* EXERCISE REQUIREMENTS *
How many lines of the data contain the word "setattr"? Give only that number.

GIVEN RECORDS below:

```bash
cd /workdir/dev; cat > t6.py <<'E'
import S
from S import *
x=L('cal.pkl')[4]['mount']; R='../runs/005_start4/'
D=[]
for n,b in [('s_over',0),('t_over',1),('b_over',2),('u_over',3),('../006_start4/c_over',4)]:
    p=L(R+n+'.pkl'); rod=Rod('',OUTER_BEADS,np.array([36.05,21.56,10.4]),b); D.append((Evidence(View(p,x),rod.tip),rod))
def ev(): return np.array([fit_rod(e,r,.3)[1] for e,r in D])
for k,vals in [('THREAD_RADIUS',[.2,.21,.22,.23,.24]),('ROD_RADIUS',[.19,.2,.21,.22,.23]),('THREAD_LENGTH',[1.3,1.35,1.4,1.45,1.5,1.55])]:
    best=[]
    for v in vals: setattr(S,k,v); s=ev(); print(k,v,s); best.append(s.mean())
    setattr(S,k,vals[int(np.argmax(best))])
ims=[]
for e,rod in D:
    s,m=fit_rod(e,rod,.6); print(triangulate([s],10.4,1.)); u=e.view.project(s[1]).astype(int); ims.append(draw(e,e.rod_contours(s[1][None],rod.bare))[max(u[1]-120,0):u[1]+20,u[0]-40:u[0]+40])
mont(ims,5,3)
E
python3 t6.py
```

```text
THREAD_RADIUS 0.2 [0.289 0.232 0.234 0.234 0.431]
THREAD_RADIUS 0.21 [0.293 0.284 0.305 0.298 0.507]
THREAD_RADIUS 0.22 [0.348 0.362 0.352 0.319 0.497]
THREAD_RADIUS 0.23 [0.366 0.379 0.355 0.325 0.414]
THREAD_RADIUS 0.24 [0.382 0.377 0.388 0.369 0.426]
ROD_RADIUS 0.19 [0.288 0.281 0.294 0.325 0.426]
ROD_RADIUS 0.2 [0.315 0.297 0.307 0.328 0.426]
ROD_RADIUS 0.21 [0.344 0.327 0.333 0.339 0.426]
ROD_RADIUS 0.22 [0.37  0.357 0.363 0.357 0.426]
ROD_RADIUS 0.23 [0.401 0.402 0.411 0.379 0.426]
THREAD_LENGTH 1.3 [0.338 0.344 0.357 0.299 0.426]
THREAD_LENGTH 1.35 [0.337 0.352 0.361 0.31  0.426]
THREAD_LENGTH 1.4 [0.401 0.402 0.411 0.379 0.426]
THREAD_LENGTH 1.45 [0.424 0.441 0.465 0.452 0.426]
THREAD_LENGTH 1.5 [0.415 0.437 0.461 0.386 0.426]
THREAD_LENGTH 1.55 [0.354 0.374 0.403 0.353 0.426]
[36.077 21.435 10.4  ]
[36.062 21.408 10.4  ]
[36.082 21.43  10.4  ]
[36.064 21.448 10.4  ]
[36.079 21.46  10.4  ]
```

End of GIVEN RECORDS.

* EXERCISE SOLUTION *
2